Porno e poetica. Termini grumosi, stratificati, ciascuno a suo modo in grado d’aprir feritoie su mondi semantici differenti pur non di necessità agli antipodi. Tutt’altro. Non si pensi alla pornografia, però, discorrendo di porno: non del ginnico esercizio pro-masturbatorio/eccitativo dell’ormai reperibilissimo e maggioritario comparto web; quello è sempre umanissimo e banale desiderio, più o meno estremo, sollazzante, ma sempre e comunque umano.

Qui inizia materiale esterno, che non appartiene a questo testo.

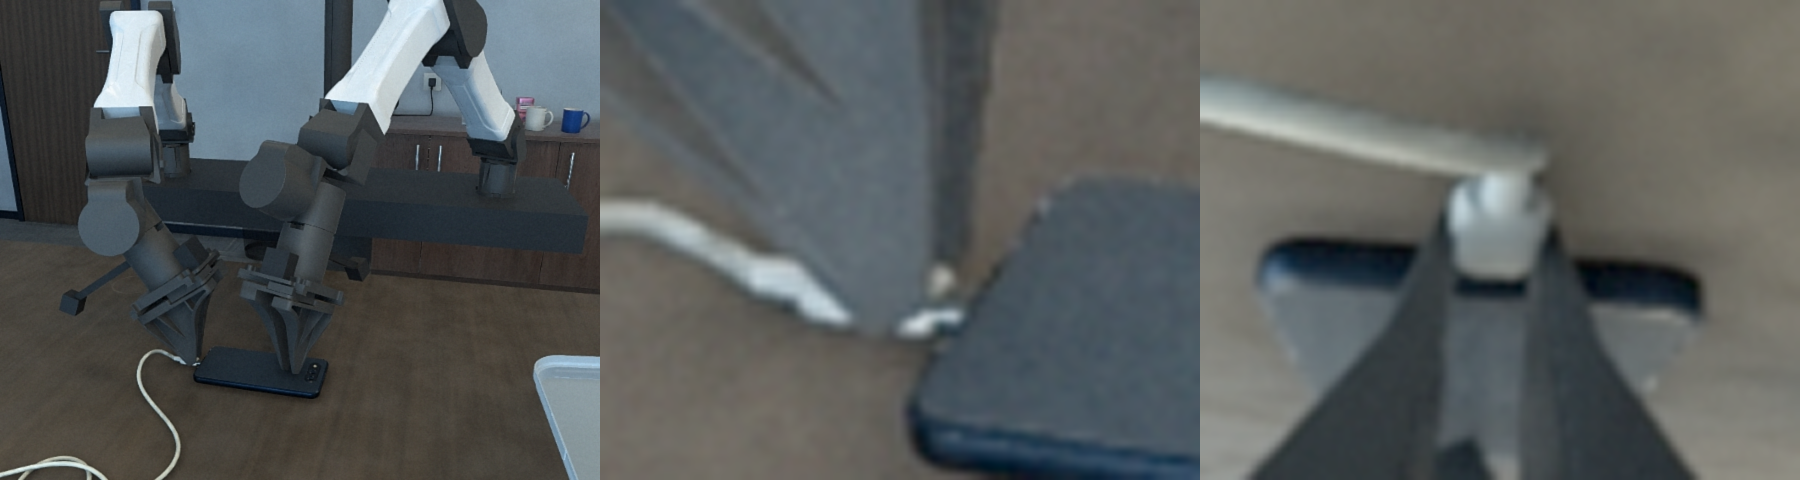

Non v’è porno in Rocco (né ai dintorni dei di lui fratelli), ma volontà di potenzina: non eccesso del desiderio, delirio inorganico, annichilimento/dissoluzione del soggetto in favore della macchina, ma il trionfo illusorio d’un io affermato a suon di pisellate; che noia che barba che noia, (ec)citiamo una grande attrice (non è ironia) del Novecento. Per paradosso, è poetica la parola più abbordabile, nonostante le insidie d’un lemma a fondere il fare dell’etimo greco alla dimensione dichiarativa assunta nel Novecento.
La cupa, sintetica versione di Gloria (Van Morrison filtrato da Patti Smith) permea percussiva il nitore del caveau presso lo spazio performatico dello Scompiglio: la trasparenza opalescente d’uno schermo esteso al boccascena ci separa dall’area ove si svilupperà una sequenza di azioni a due per esplorare, si scrive, “la fluidità della sessualità”, “estasi, ex-stasi, qualcosa che porta fuori e dentro di sé”, financo il “desiderio, la sua forza politica che spezza ogni pretesa di normalità. Mobile, instabile, metamorfico e nomade; indeterminato, indeterminabile, non catalogabile”.
E da un catalogo si parte: l’ampio velo rilancia in proiezione reiterata didascalie quasi brechtiane, termini (non troppo aggiornati) relativi al mondo del porno. Il loop visuale echeggia il sonoro, in una coazione a ripetere che è tratto cruciale dell’argomento dichiarato. Entrano le due autrici performer (Titta Cosetta Raccagni e Barbara Stimoli), dandosi a una danza lattiginosa, densa, come di bestie che lascian tracce di schiuma nel passare. Vestono rosso e nero. Si denudano. Lo schermo ospita la proiezione dall’alto di quanto intravediamo nella nebbia cagliata creando un suggestivo cumulo di segni, costringendo alla scelta di quale sguardo seguire. I corpi ormai sgombri d’indumenti s’approssimano: tutto è dominato da una plasticità estetizzante, cui contribuisce l’algida illuminazione scultorea. V’è bellezza, non desiderio: sentiamo la noia (matrice imprescindibile del porno), non lo struggersi/distruggersi dello struggimento, l’estenuato e soprano approdo a un au-delà della morale. Pure bello, pure troppo. Non urgente né ineluttabile. Superfluo.
Affiora, nel cereo languore di queste figure in con-fusione, un che di gratuito: non la gratuità annoiata e sovrana del porno, non l’afrore slabbrato di merda e liquami delle deliranti visioni sadiane. Sono, questi, corpi ripuliti e inodori, messi in posa, omogeneizzati a una scena pettinata che nulla spartisce né col porno né con la pornopoetica cui ardirebbe riferirsi. Tutto laccato, in ordine: un porno finto, “per famiglie” o, meglio, l’idea che una parrucchiera potrebbe avere di esso (si passi l’immagine, letteraria: conosciamo parrucchiere che han gran dimestichezza col porno, pure in senso filosofico).
Sfumata la performance, nel consumarsi del rito plaudente, ci alziamo; un’incongrua sazietà ci pervade: non il placato appetito da grande abbuffata, ma la sensazione d’un pasto di routine, ancorché velleitario, e che in fretta dimenticheremo.